Giuliano da Sangallo

Ritratto di Giuliano da Sangallo - Piero di Cosimo - 1485 circa

Nato a Firenze nel 1445, Giuliano da Sangallo fu l'architetto prediletto di Lorenzo il Magnifico. Proveniente da una celebre famiglia di architetti, era fratello di Antonio da Sangallo il Vecchio e zio di Antonio da Sangallo il Giovane e di Bastiano da Sangallo.
Una volta mancato il suo mecenate si trasferì nel 1492 nella Milano di Leonardo da Vinci e di Donato Bramante; successivamente, con l'elezione di Giulio II della Rovere al soglio di Pietro, venne chiamato a Roma a lavorare per la corte pontificia.
Fu con molta probabilità proprio Giuliano da Sangallo a fare il nome al pontefice di un talentuoso scultore della sua città, un uomo che si era distinto per opere come il David, ma che qualche anno prima era passato anche a Roma firmando la Pietà, vale a dire Michelangelo Buonarroti.

Una delle sue opere più significative è Villa Medici di Poggio a Caiano, in provincia di Prato, modello per molto tempo di villa signorile suburbana. Realizzata tra il 1480 e il 1485, presenta un'originale soluzione architettonica, ossia il collocamento dell'edificio su un alto basamento porticato accedendovi mediante due scalinate.
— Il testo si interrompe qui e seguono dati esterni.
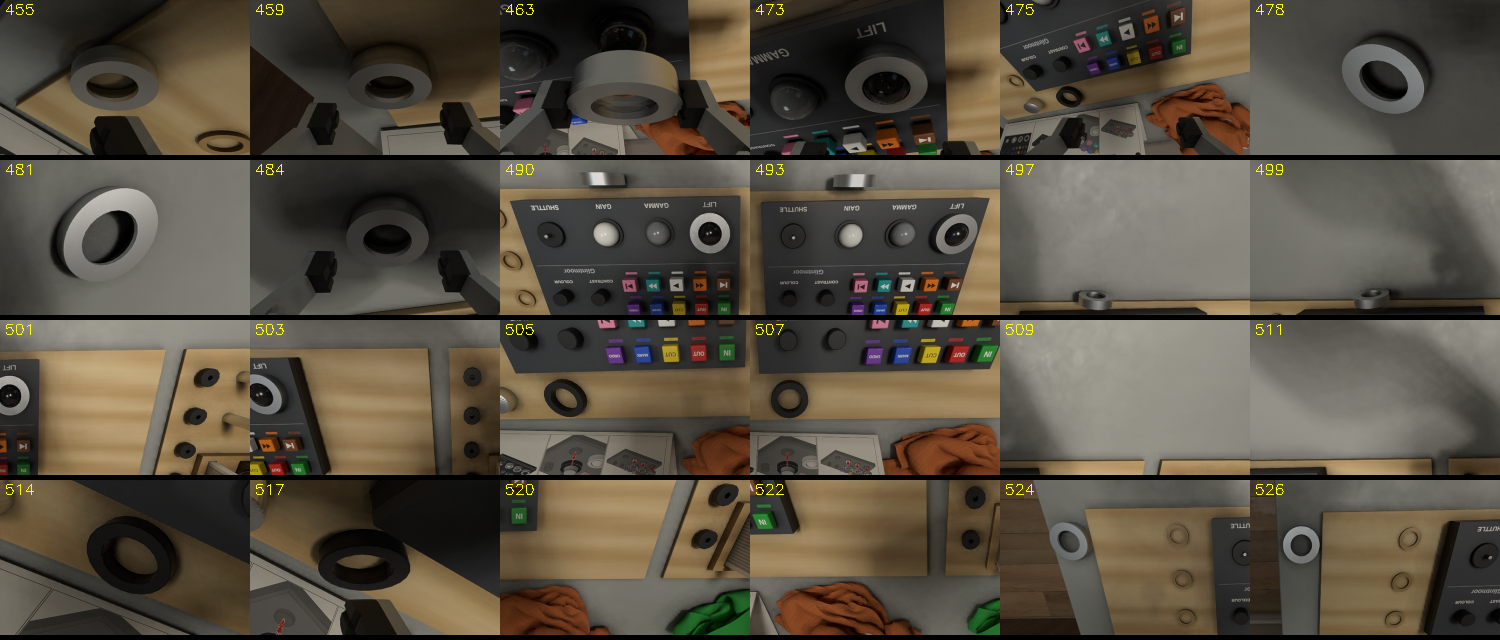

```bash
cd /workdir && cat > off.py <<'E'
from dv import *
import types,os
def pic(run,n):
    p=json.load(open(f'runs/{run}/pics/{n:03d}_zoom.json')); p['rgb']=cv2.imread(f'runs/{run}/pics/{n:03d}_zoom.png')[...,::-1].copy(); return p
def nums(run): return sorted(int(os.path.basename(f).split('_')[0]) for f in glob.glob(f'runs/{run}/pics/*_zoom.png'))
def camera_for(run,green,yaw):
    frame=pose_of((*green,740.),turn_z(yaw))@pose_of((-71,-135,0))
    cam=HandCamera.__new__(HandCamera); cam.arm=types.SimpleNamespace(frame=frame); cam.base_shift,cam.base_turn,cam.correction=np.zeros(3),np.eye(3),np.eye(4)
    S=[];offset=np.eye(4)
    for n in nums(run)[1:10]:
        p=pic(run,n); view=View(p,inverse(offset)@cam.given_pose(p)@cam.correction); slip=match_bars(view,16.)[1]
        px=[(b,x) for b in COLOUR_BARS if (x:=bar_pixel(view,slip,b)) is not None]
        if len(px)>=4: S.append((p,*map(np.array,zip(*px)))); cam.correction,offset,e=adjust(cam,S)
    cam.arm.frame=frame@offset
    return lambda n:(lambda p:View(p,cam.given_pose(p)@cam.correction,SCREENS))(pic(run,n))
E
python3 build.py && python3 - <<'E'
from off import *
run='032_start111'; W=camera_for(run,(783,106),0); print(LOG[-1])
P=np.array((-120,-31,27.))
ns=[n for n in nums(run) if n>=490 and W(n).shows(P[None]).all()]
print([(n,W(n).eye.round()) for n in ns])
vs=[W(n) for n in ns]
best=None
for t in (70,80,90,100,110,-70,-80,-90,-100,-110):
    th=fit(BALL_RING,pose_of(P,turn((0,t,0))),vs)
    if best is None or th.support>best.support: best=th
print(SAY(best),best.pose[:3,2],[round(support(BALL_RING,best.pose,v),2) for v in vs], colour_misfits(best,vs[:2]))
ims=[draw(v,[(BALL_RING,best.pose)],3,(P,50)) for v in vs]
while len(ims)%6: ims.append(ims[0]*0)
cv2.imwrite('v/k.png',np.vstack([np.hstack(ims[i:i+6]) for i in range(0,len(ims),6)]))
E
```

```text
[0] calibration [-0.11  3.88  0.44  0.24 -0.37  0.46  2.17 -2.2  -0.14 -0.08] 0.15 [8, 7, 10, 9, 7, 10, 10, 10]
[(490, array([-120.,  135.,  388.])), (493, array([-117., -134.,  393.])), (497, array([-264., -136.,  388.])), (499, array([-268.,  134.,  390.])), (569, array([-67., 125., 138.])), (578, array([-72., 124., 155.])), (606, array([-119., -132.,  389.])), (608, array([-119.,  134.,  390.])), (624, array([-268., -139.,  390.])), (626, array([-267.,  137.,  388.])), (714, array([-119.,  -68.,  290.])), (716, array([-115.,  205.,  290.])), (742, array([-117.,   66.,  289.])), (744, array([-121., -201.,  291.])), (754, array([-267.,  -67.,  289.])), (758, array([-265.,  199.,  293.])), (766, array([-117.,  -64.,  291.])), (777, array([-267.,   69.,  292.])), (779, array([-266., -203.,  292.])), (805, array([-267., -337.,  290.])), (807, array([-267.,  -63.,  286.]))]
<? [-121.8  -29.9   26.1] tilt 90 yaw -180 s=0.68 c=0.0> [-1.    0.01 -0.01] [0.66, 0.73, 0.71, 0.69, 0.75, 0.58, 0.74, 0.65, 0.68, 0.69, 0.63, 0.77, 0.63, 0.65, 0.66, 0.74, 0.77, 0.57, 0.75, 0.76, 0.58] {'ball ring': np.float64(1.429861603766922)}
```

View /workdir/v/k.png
All'interno della villa le decorazioni saranno affidate nel corso del Cinquecento ai pittori fiorentini Andrea del Sarto, Pontormo e, più avanti, Alessandro Allori.
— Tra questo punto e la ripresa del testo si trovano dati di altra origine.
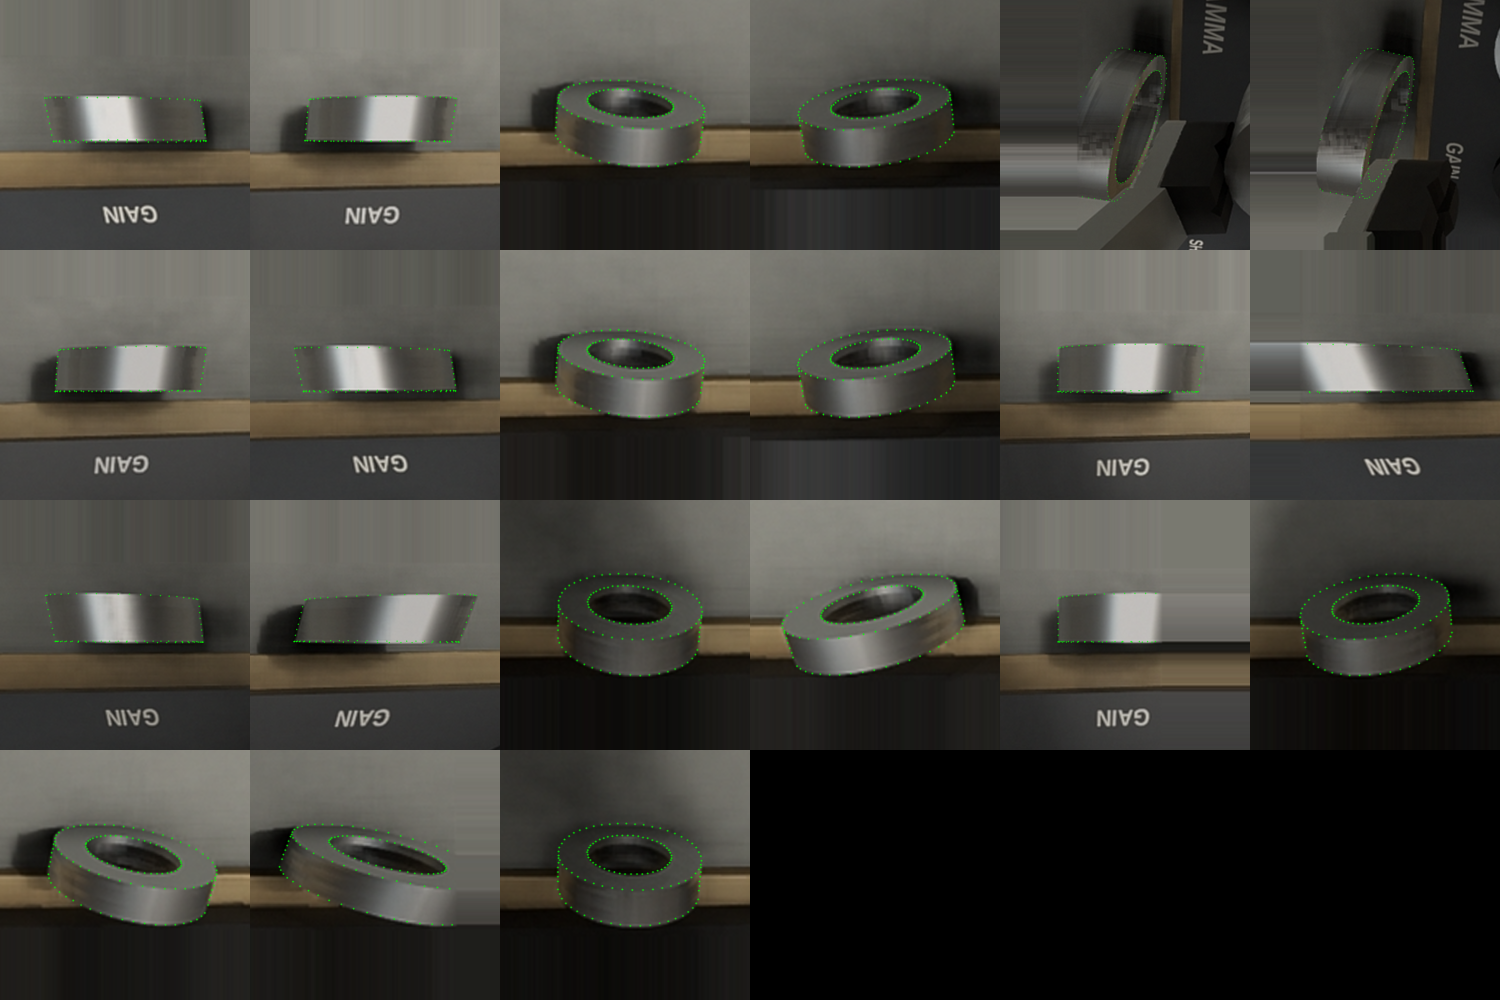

Sempre a Prato realizzò tra il 1484 e il 1495 il progetto architettonico della chiesa di Santa Maria delle Carceri, considerato uno dei capolavori tra gli edifici a croce greca.

Il Sangallo si ispirò ai lavori dei suoi illustri predecessori, Leon Battista Alberti e, soprattutto, Filippo Brunelleschi; la chiesa sembra infatti un omaggio alla Cappella Pazzi del Brunelleschi situata a Firenze in un chiostro della basilica di Santa Croce.

Una volta a Roma poté mettere la sua esperienza a servizio di papa Giulio II della Rovere, rimasto nella storia per il suo mecenatismo capace di rendere la città di Roma quella che oggi contempliamo.
Bisogna immaginarsi un episodio straordinario avvenuto nel gennaio dell'anno 1506, quando uno scavo archeologico sul Colle Esquilino riportò alla luce un'enorme scultura di marmo.
Giulio II incaricò il Sangallo di recarsi subito sul luogo per capire di cosa si trattasse; insieme a lui si precipitò anche Michelangelo. Dal terreno emergeva nel frattempo un gruppo marmoreo, un nudo virile dalle bellissime fattezze, con un braccio alzato e l'altro teso a impugnare un serpente pronto a mordergli il fianco. Si trattava del Laocoonte, custodito nei Musei Vaticani, dove il pontefice volle collocarlo non appena compreso il valore della scoperta.
Il soggetto, reso celebre da Virgilio nell'Eneide, era stato menzionato da Plinio, che indicava come autori tre scultori greci di Rodi, i migliori del loro tempo, ossia Agesardo, Atanodoro e Polidoro.
L'opera, di una bellezza e di una terribilità senza pari, sarà fondamentale per Michelangelo, da sempre affascinato dall'esaltazione della fisicità e dell'anatomia umana.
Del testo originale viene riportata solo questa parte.